Хотя и поздний был час, а не смутился Замётов – поехал прямо к наркому, зная, что тот работает допоздна, а к тому буквально на днях вернулся из инспекционной поездки по поселениям раскулаченных.

Владимир Николаевич ждать товарища далёкой молодости не заставил и по первому докладу пригласил в кабинет. Мало изменился нарком – разве что заматерел, да чуть пробивается седина в коротко стриженых волосах. Вот, только лицо какое-то помятое, почерневшее: под глазами мешки, морщины углубились. Знать, гнетёт что-то товарища народного комиссара…
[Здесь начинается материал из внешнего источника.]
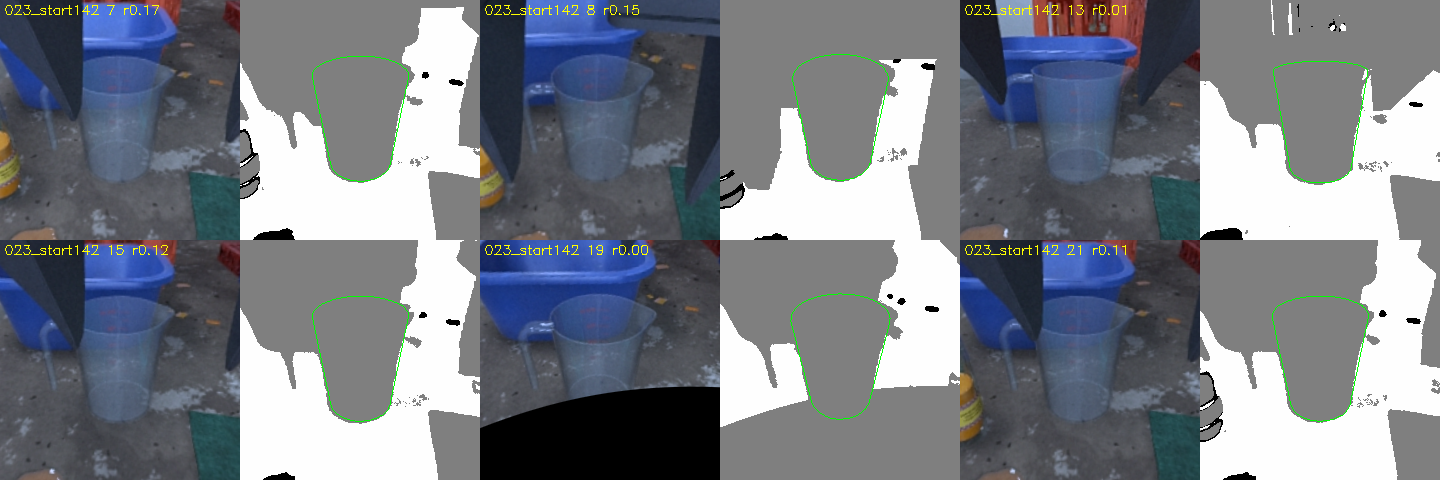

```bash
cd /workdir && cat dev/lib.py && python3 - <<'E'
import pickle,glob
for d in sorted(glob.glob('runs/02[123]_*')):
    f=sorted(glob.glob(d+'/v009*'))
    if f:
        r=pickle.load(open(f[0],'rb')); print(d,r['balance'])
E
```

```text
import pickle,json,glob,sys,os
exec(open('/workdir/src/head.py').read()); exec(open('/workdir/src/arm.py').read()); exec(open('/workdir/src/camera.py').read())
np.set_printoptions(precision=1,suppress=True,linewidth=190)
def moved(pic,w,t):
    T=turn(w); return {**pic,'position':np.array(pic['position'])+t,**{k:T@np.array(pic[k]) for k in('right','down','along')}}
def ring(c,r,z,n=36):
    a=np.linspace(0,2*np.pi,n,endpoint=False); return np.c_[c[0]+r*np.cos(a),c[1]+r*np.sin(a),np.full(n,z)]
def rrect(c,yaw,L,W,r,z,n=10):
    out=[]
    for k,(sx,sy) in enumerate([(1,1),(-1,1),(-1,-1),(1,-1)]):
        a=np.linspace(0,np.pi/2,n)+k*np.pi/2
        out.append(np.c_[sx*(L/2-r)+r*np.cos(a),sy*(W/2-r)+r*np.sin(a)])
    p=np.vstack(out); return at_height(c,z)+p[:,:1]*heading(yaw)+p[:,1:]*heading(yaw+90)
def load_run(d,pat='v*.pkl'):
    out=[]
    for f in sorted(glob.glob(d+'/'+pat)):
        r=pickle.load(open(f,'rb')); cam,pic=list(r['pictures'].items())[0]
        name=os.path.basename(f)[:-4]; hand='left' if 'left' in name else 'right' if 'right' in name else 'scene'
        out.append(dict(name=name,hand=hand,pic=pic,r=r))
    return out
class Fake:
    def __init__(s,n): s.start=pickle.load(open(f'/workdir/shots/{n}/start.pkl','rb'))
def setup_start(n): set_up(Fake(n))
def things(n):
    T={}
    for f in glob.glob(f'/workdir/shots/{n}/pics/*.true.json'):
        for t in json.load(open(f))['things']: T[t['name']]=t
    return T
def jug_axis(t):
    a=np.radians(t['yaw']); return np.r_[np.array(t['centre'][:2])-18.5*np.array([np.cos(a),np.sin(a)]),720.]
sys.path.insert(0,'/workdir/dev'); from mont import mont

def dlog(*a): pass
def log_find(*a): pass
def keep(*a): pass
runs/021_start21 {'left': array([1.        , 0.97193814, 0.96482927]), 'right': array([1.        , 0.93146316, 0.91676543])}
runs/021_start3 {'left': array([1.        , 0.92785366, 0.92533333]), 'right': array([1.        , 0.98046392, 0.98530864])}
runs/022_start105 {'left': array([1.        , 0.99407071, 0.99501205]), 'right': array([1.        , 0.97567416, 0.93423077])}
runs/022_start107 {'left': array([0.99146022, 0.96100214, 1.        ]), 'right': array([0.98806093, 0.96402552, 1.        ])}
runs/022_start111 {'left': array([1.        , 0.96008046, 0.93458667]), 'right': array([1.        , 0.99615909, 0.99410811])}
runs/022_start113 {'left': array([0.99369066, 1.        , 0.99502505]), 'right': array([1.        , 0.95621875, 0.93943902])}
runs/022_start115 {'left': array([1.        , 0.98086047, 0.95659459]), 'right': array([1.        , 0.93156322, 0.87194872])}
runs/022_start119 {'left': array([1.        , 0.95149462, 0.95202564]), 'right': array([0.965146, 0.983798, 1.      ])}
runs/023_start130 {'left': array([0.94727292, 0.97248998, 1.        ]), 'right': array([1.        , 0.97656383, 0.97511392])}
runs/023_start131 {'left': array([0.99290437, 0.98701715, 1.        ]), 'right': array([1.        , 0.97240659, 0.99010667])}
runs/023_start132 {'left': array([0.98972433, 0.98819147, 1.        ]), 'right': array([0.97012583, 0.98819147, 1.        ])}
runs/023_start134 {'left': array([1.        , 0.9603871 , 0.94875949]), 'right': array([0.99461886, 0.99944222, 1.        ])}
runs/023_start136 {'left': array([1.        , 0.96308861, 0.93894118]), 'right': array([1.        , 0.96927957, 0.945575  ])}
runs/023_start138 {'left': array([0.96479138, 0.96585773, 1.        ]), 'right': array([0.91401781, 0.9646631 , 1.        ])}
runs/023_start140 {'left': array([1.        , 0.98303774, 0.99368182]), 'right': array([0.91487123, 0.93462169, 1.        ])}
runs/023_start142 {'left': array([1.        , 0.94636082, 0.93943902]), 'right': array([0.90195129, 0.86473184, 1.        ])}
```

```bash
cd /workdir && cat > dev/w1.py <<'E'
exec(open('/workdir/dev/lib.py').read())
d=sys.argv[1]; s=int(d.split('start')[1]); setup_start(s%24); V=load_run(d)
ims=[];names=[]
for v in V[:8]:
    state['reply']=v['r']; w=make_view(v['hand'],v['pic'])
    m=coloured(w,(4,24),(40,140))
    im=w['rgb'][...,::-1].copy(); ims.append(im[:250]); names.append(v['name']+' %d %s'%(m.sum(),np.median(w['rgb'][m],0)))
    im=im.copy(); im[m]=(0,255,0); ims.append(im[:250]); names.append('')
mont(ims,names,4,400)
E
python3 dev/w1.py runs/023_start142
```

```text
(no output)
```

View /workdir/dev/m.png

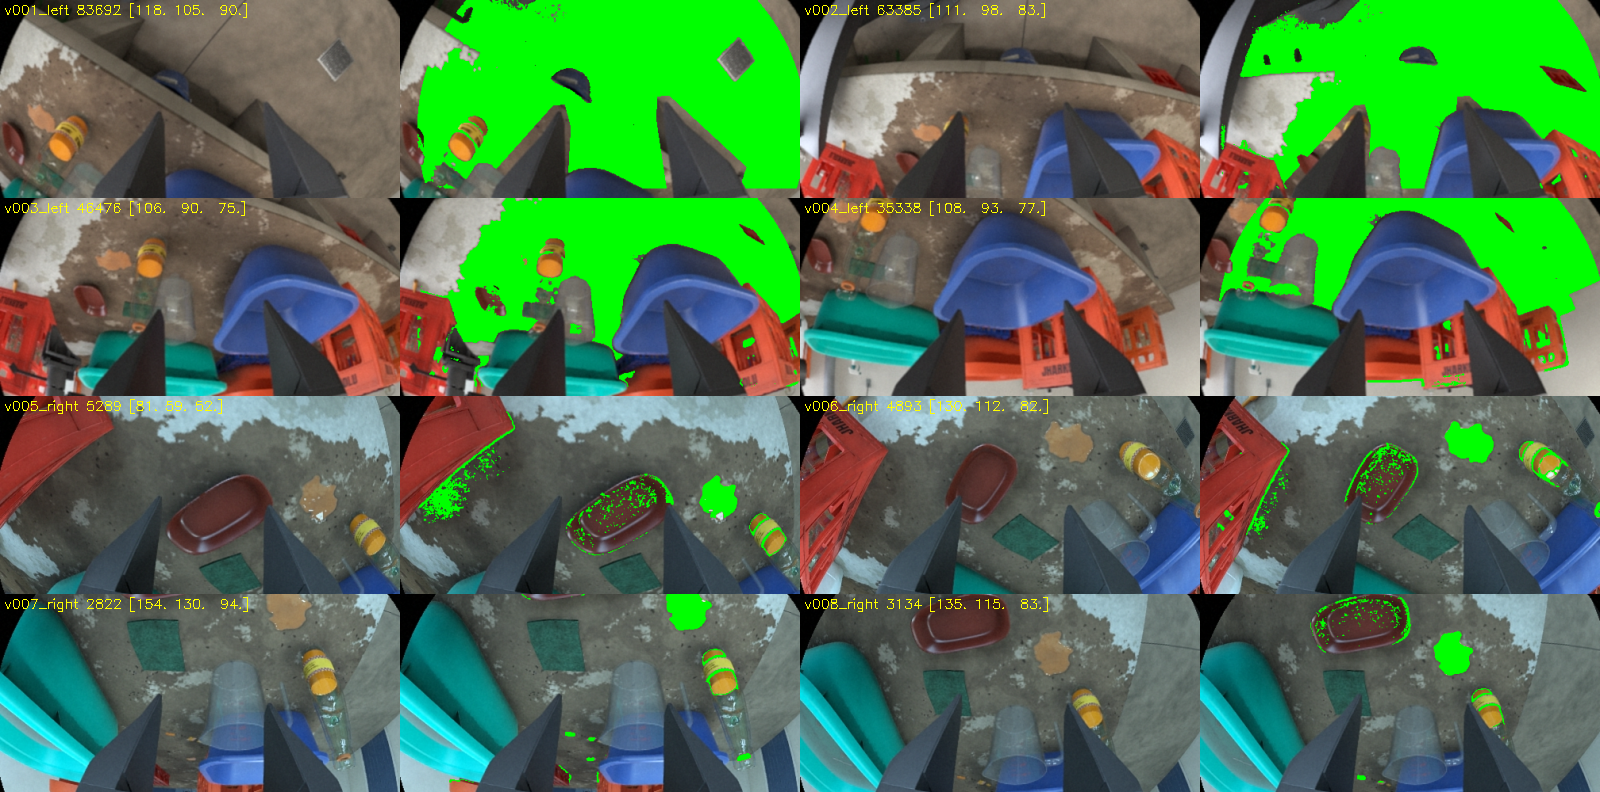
– С чем пришёл, Саша? – спросил Толмачёв, словно было им всё ещё по двадцать лет, и только вчера скучали они в вологодской ссылке.

– Да, вот, принёс тебе почитать… – Замётов протянул наркому письмо.

Тот лишь скользнул по нему взглядом, спросил:

– А что, Саша, не боишься мне такие письмеца показывать?

– Да ведь ты, Володя, вроде не Ягода и не Менжинский. Вместе с тобой щи с пирогами лопали да водочку пили со скуки…

– Мда, хороши пироги были у тётки Степаниды… Добрая душа! Каждый день её мальцы нам корзинку со снедью притаскивали, а заодно все поручения выполняли.

– Угу. А Дашуха ещё и стирала, и прибирала у нас… И не только…

– Хорошая девчушка была, – вздохнул Толмачёв и, достав из шкафчика графин с водкой, наполнил две рюмки. – Выпьем, что ли, за скучные годы?